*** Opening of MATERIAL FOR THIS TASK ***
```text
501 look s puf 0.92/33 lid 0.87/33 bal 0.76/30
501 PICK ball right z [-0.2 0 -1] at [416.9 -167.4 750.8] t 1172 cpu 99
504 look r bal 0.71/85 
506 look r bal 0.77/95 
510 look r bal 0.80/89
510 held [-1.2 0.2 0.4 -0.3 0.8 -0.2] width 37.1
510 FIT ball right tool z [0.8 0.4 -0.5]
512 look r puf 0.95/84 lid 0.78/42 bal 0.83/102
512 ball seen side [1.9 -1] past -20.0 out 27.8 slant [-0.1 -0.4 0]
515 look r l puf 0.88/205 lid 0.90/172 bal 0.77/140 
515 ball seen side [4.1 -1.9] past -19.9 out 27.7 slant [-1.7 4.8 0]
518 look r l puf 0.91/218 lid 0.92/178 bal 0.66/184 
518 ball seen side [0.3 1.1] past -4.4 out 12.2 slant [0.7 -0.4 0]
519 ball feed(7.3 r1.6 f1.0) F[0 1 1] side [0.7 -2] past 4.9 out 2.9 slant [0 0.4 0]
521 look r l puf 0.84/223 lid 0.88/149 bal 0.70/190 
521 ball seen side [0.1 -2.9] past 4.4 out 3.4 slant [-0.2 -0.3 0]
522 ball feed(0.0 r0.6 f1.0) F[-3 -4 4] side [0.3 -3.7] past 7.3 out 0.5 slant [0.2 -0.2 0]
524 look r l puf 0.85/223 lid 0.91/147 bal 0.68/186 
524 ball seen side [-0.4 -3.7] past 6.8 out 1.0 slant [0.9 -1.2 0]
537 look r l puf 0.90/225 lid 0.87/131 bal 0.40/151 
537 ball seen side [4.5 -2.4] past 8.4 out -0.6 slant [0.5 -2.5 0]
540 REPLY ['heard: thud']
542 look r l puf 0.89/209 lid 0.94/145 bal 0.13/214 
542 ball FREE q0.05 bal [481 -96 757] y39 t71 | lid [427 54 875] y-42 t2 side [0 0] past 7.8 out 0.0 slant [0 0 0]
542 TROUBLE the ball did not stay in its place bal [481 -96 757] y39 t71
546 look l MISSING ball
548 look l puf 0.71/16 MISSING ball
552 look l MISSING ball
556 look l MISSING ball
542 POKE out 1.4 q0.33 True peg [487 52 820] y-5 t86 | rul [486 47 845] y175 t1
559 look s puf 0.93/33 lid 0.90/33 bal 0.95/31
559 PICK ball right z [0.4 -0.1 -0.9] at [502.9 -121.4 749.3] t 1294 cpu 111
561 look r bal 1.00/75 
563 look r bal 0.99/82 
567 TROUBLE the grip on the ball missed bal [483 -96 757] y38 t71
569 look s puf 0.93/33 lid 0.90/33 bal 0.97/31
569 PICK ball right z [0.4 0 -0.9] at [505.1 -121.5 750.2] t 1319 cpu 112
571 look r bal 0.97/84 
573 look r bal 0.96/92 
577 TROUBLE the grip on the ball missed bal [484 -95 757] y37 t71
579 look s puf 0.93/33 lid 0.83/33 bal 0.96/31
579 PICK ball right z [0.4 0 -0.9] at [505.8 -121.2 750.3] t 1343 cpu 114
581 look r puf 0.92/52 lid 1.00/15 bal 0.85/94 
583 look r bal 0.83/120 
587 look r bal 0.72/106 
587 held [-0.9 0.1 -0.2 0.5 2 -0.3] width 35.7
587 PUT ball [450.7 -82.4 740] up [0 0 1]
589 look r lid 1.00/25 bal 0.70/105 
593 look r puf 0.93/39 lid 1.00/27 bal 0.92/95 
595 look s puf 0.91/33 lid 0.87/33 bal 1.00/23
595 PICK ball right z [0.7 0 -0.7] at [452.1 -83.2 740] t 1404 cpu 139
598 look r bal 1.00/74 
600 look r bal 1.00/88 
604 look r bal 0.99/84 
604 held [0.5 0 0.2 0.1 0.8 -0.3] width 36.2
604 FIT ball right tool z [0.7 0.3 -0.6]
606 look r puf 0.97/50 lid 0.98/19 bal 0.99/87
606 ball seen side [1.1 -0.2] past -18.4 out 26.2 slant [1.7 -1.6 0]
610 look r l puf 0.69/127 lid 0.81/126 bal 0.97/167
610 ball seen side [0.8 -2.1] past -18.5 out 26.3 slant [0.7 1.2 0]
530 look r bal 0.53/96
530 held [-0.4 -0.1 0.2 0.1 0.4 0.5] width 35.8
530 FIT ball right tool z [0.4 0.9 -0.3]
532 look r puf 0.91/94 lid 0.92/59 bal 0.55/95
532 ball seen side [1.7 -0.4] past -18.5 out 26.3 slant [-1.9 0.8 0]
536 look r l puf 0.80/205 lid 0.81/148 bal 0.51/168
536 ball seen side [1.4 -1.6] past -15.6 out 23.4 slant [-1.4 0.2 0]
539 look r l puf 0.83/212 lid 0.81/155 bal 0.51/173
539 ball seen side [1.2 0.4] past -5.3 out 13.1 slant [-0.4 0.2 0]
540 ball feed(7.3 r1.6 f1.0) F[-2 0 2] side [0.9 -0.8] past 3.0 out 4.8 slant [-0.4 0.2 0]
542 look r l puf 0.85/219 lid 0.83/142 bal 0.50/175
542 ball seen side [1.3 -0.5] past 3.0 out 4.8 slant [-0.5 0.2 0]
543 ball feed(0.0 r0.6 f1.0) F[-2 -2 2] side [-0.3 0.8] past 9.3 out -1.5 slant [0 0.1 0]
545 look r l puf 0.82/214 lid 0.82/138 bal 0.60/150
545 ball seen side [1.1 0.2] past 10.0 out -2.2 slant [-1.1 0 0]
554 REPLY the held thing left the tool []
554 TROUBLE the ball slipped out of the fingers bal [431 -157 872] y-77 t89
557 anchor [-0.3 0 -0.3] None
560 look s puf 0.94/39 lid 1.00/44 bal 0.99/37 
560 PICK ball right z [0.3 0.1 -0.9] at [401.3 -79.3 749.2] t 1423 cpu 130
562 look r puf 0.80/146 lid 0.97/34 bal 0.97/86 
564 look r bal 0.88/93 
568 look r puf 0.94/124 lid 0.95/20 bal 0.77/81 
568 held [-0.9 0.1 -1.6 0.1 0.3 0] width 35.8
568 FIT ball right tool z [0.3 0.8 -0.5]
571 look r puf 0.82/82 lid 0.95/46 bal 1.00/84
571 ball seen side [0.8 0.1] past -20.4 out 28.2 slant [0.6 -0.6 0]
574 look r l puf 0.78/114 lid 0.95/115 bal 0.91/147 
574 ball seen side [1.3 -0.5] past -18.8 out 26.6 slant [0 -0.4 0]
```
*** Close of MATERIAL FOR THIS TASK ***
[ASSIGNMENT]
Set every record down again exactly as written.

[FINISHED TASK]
```text
501 look s puf 0.92/33 lid 0.87/33 bal 0.76/30
501 PICK ball right z [-0.2 0 -1] at [416.9 -167.4 750.8] t 1172 cpu 99
504 look r bal 0.71/85 
506 look r bal 0.77/95 
510 look r bal 0.80/89
510 held [-1.2 0.2 0.4 -0.3 0.8 -0.2] width 37.1
510 FIT ball right tool z [0.8 0.4 -0.5]
512 look r puf 0.95/84 lid 0.78/42 bal 0.83/102
512 ball seen side [1.9 -1] past -20.0 out 27.8 slant [-0.1 -0.4 0]
515 look r l puf 0.88/205 lid 0.90/172 bal 0.77/140 
515 ball seen side [4.1 -1.9] past -19.9 out 27.7 slant [-1.7 4.8 0]
518 look r l puf 0.91/218 lid 0.92/178 bal 0.66/184 
518 ball seen side [0.3 1.1] past -4.4 out 12.2 slant [0.7 -0.4 0]
519 ball feed(7.3 r1.6 f1.0) F[0 1 1] side [0.7 -2] past 4.9 out 2.9 slant [0 0.4 0]
521 look r l puf 0.84/223 lid 0.88/149 bal 0.70/190 
521 ball seen side [0.1 -2.9] past 4.4 out 3.4 slant [-0.2 -0.3 0]
522 ball feed(0.0 r0.6 f1.0) F[-3 -4 4] side [0.3 -3.7] past 7.3 out 0.5 slant [0.2 -0.2 0]
524 look r l puf 0.85/223 lid 0.91/147 bal 0.68/186 
524 ball seen side [-0.4 -3.7] past 6.8 out 1.0 slant [0.9 -1.2 0]
537 look r l puf 0.90/225 lid 0.87/131 bal 0.40/151 
537 ball seen side [4.5 -2.4] past 8.4 out -0.6 slant [0.5 -2.5 0]
540 REPLY ['heard: thud']
542 look r l puf 0.89/209 lid 0.94/145 bal 0.13/214 
542 ball FREE q0.05 bal [481 -96 757] y39 t71 | lid [427 54 875] y-42 t2 side [0 0] past 7.8 out 0.0 slant [0 0 0]
542 TROUBLE the ball did not stay in its place bal [481 -96 757] y39 t71
546 look l MISSING ball
548 look l puf 0.71/16 MISSING ball
552 look l MISSING ball
556 look l MISSING ball
542 POKE out 1.4 q0.33 True peg [487 52 820] y-5 t86 | rul [486 47 845] y175 t1
559 look s puf 0.93/33 lid 0.90/33 bal 0.95/31
559 PICK ball right z [0.4 -0.1 -0.9] at [502.9 -121.4 749.3] t 1294 cpu 111
561 look r bal 1.00/75 
563 look r bal 0.99/82 
567 TROUBLE the grip on the ball missed bal [483 -96 757] y38 t71
569 look s puf 0.93/33 lid 0.90/33 bal 0.97/31
569 PICK ball right z [0.4 0 -0.9] at [505.1 -121.5 750.2] t 1319 cpu 112
571 look r bal 0.97/84 
573 look r bal 0.96/92 
577 TROUBLE the grip on the ball missed bal [484 -95 757] y37 t71
579 look s puf 0.93/33 lid 0.83/33 bal 0.96/31
579 PICK ball right z [0.4 0 -0.9] at [505.8 -121.2 750.3] t 1343 cpu 114
581 look r puf 0.92/52 lid 1.00/15 bal 0.85/94 
583 look r bal 0.83/120 
587 look r bal 0.72/106 
587 held [-0.9 0.1 -0.2 0.5 2 -0.3] width 35.7
587 PUT ball [450.7 -82.4 740] up [0 0 1]
589 look r lid 1.00/25 bal 0.70/105 
593 look r puf 0.93/39 lid 1.00/27 bal 0.92/95 
595 look s puf 0.91/33 lid 0.87/33 bal 1.00/23
595 PICK ball right z [0.7 0 -0.7] at [452.1 -83.2 740] t 1404 cpu 139
598 look r bal 1.00/74 
600 look r bal 1.00/88 
604 look r bal 0.99/84 
604 held [0.5 0 0.2 0.1 0.8 -0.3] width 36.2
604 FIT ball right tool z [0.7 0.3 -0.6]
606 look r puf 0.97/50 lid 0.98/19 bal 0.99/87
606 ball seen side [1.1 -0.2] past -18.4 out 26.2 slant [1.7 -1.6 0]
610 look r l puf 0.69/127 lid 0.81/126 bal 0.97/167
610 ball seen side [0.8 -2.1] past -18.5 out 26.3 slant [0.7 1.2 0]
530 look r bal 0.53/96
530 held [-0.4 -0.1 0.2 0.1 0.4 0.5] width 35.8
530 FIT ball right tool z [0.4 0.9 -0.3]
532 look r puf 0.91/94 lid 0.92/59 bal 0.55/95
532 ball seen side [1.7 -0.4] past -18.5 out 26.3 slant [-1.9 0.8 0]
536 look r l puf 0.80/205 lid 0.81/148 bal 0.51/168
536 ball seen side [1.4 -1.6] past -15.6 out 23.4 slant [-1.4 0.2 0]
539 look r l puf 0.83/212 lid 0.81/155 bal 0.51/173
539 ball seen side [1.2 0.4] past -5.3 out 13.1 slant [-0.4 0.2 0]
540 ball feed(7.3 r1.6 f1.0) F[-2 0 2] side [0.9 -0.8] past 3.0 out 4.8 slant [-0.4 0.2 0]
542 look r l puf 0.85/219 lid 0.83/142 bal 0.50/175
542 ball seen side [1.3 -0.5] past 3.0 out 4.8 slant [-0.5 0.2 0]
543 ball feed(0.0 r0.6 f1.0) F[-2 -2 2] side [-0.3 0.8] past 9.3 out -1.5 slant [0 0.1 0]
545 look r l puf 0.82/214 lid 0.82/138 bal 0.60/150
545 ball seen side [1.1 0.2] past 10.0 out -2.2 slant [-1.1 0 0]
554 REPLY the held thing left the tool []
554 TROUBLE the ball slipped out of the fingers bal [431 -157 872] y-77 t89
557 anchor [-0.3 0 -0.3] None
560 look s puf 0.94/39 lid 1.00/44 bal 0.99/37 
560 PICK ball right z [0.3 0.1 -0.9] at [401.3 -79.3 749.2] t 1423 cpu 130
562 look r puf 0.80/146 lid 0.97/34 bal 0.97/86 
564 look r bal 0.88/93 
568 look r puf 0.94/124 lid 0.95/20 bal 0.77/81 
568 held [-0.9 0.1 -1.6 0.1 0.3 0] width 35.8
568 FIT ball right tool z [0.3 0.8 -0.5]
571 look r puf 0.82/82 lid 0.95/46 bal 1.00/84
571 ball seen side [0.8 0.1] past -20.4 out 28.2 slant [0.6 -0.6 0]
574 look r l puf 0.78/114 lid 0.95/115 bal 0.91/147 
574 ball seen side [1.3 -0.5] past -18.8 out 26.6 slant [0 -0.4 0]
```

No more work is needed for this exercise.